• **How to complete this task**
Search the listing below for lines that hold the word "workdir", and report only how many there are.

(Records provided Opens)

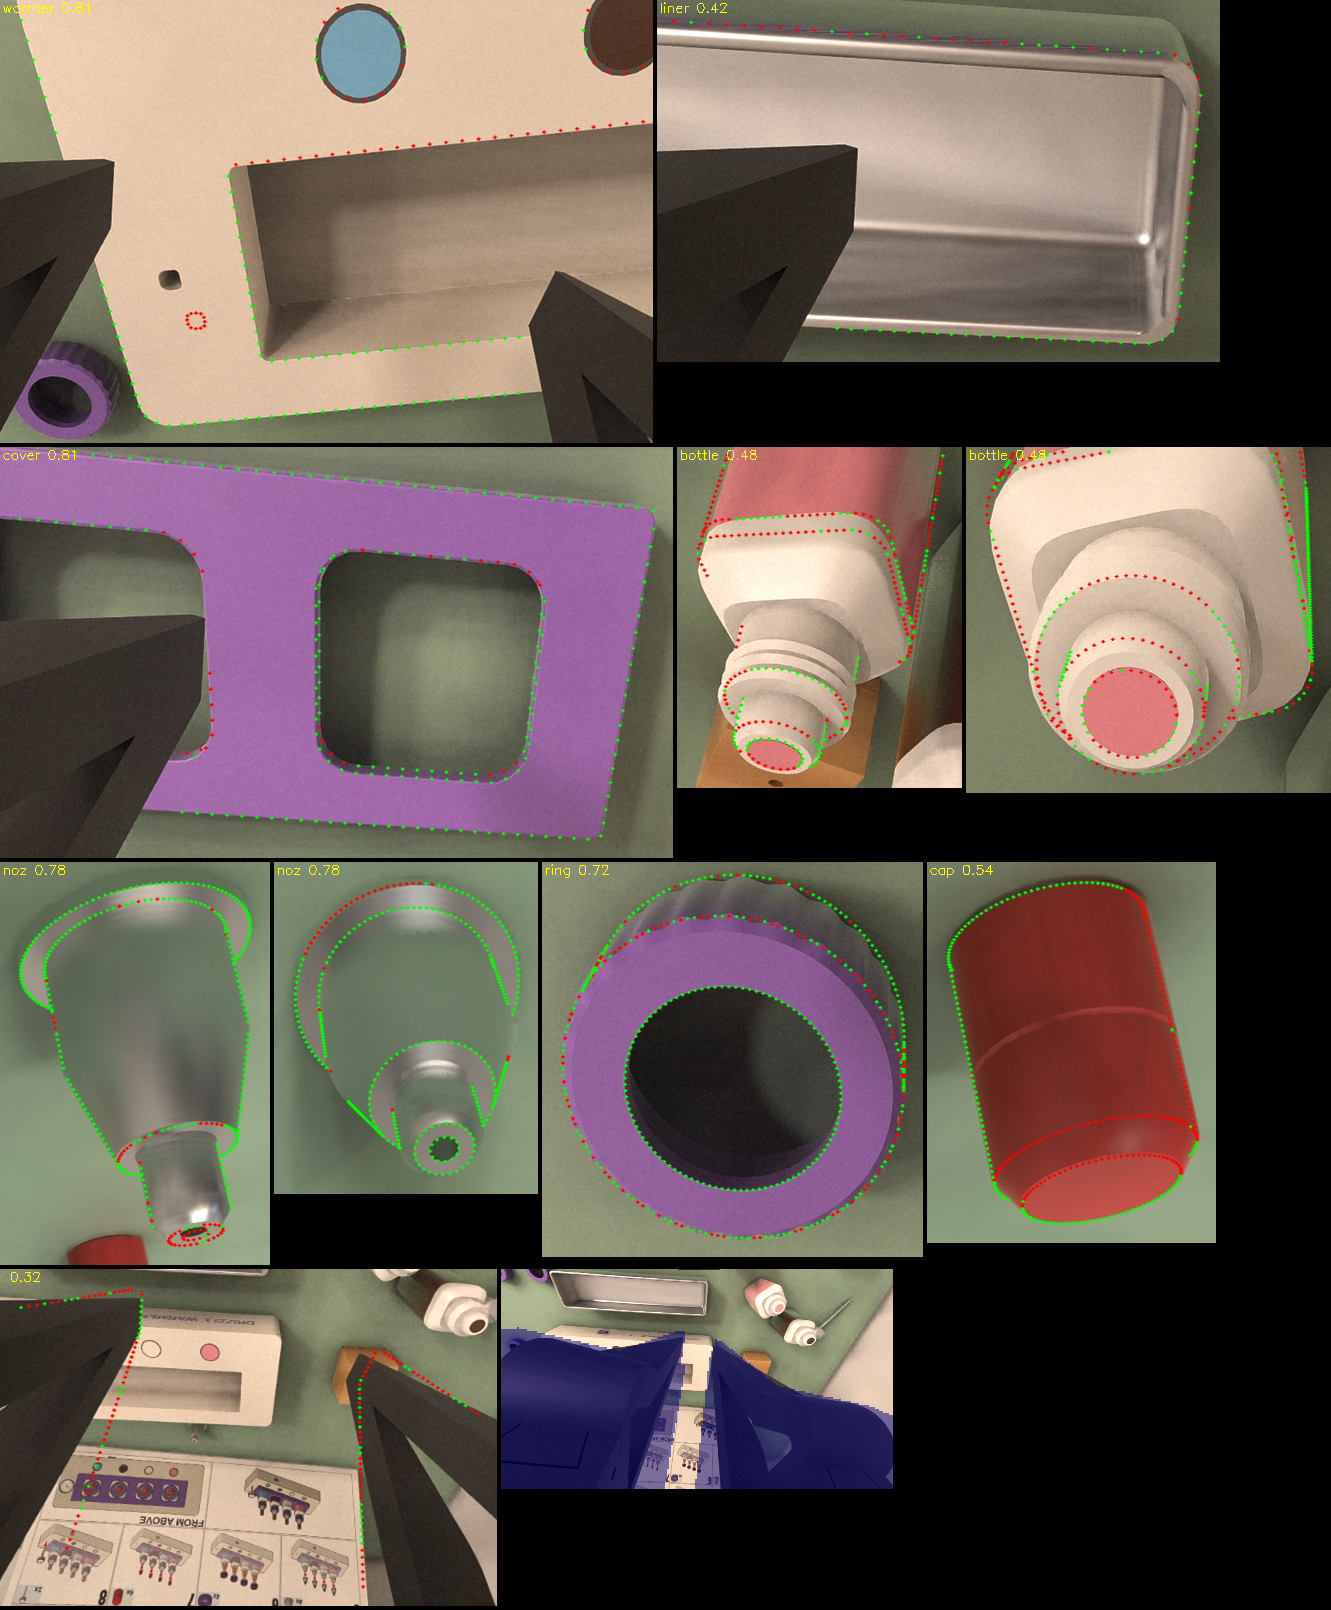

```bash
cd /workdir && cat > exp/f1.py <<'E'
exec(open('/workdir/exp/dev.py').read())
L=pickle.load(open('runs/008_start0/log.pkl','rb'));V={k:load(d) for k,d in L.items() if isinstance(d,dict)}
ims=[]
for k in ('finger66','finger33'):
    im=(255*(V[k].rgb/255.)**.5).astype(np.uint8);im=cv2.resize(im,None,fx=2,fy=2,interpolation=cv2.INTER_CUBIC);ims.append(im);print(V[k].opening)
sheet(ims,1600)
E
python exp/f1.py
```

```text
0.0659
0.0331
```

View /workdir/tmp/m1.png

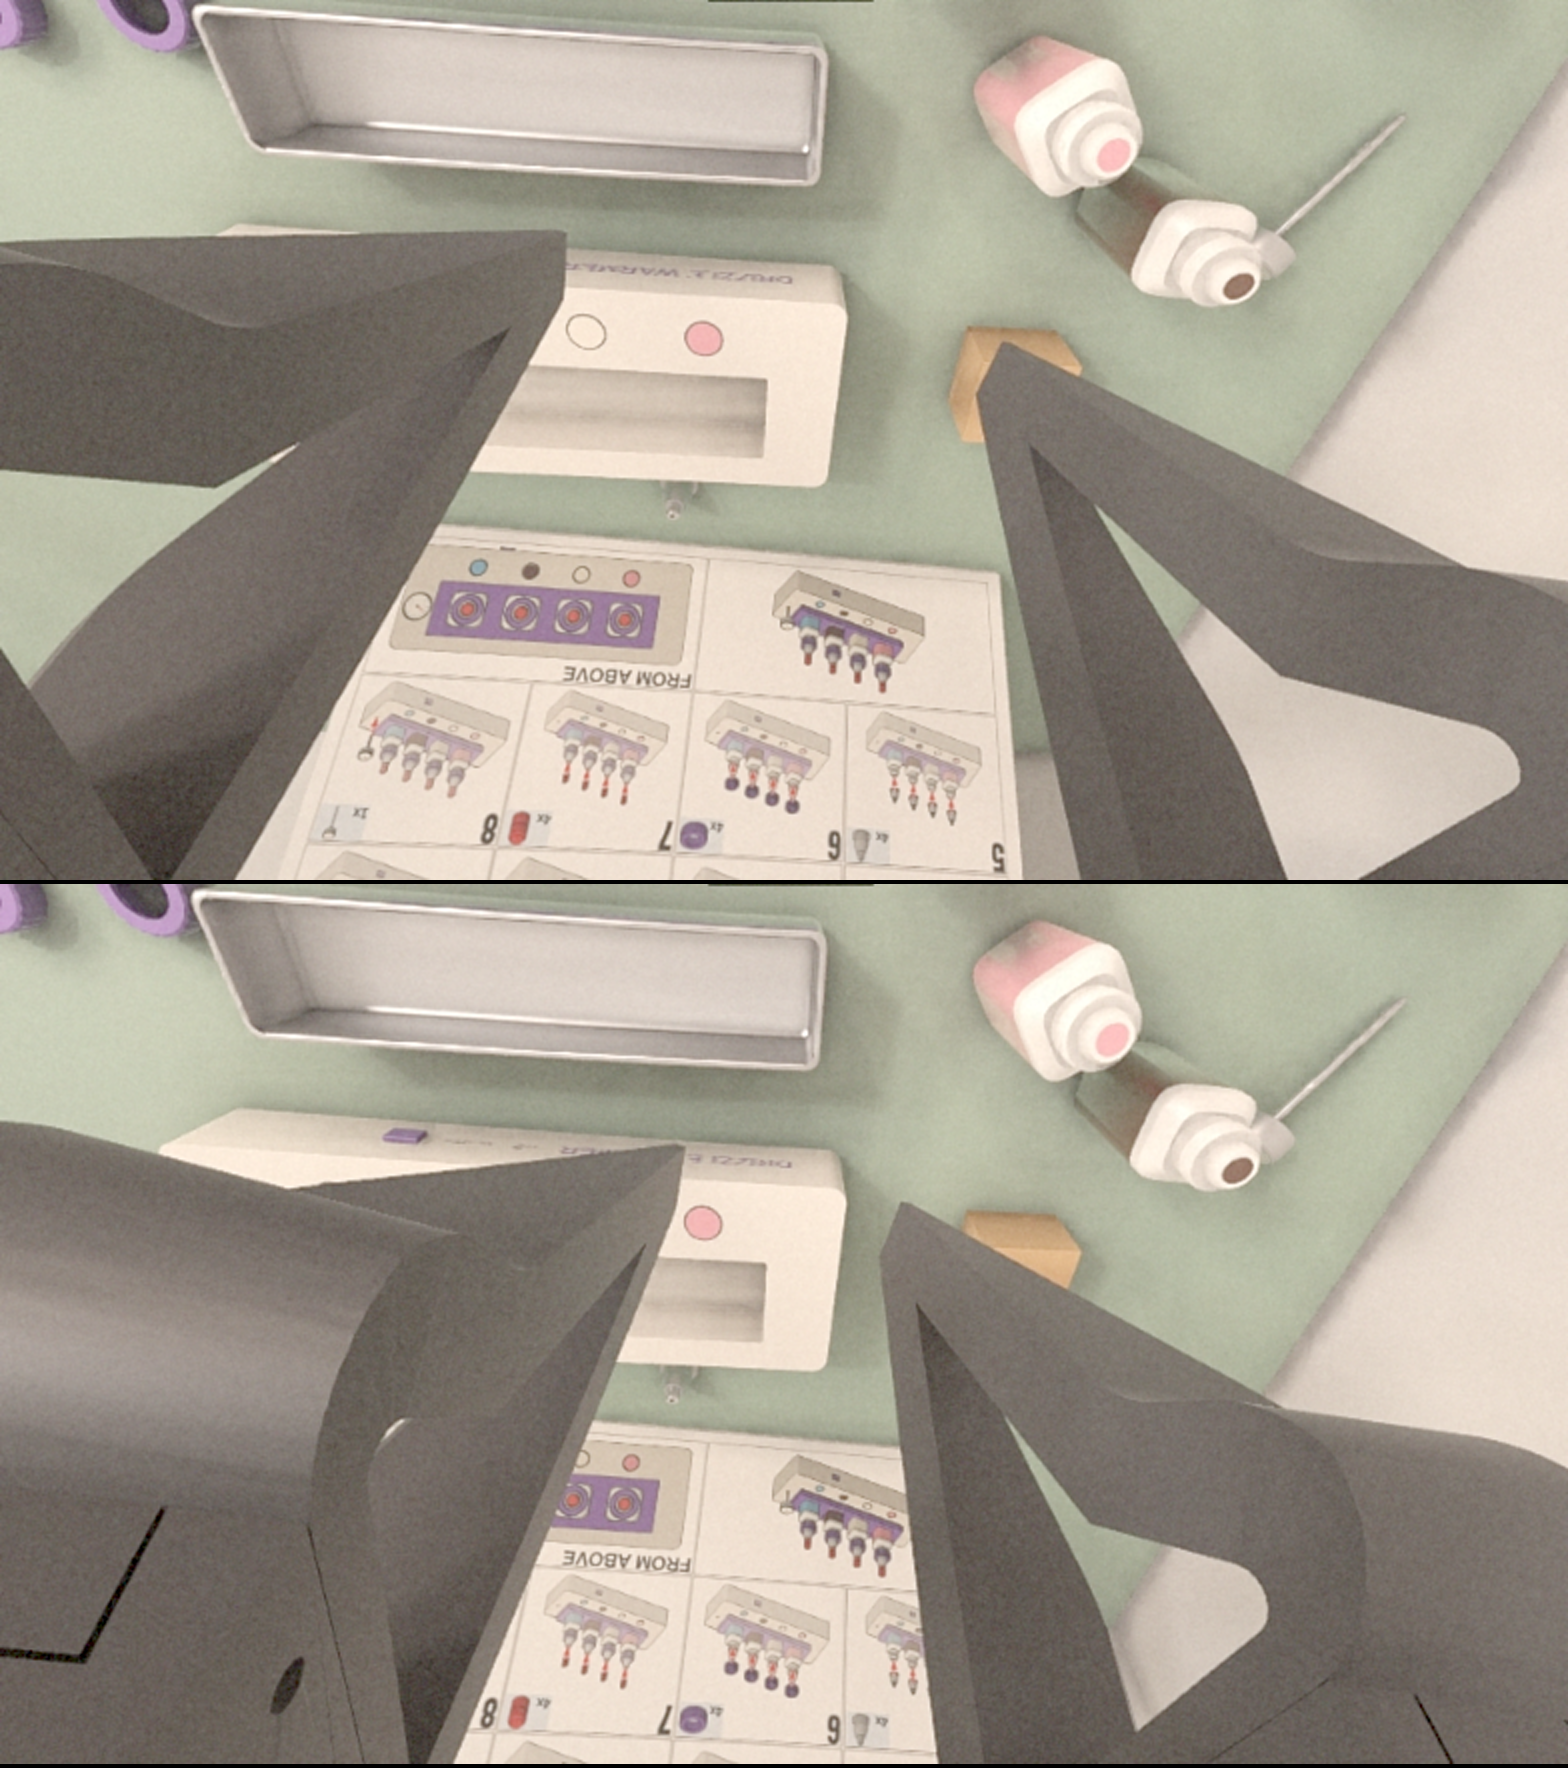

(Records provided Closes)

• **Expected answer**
3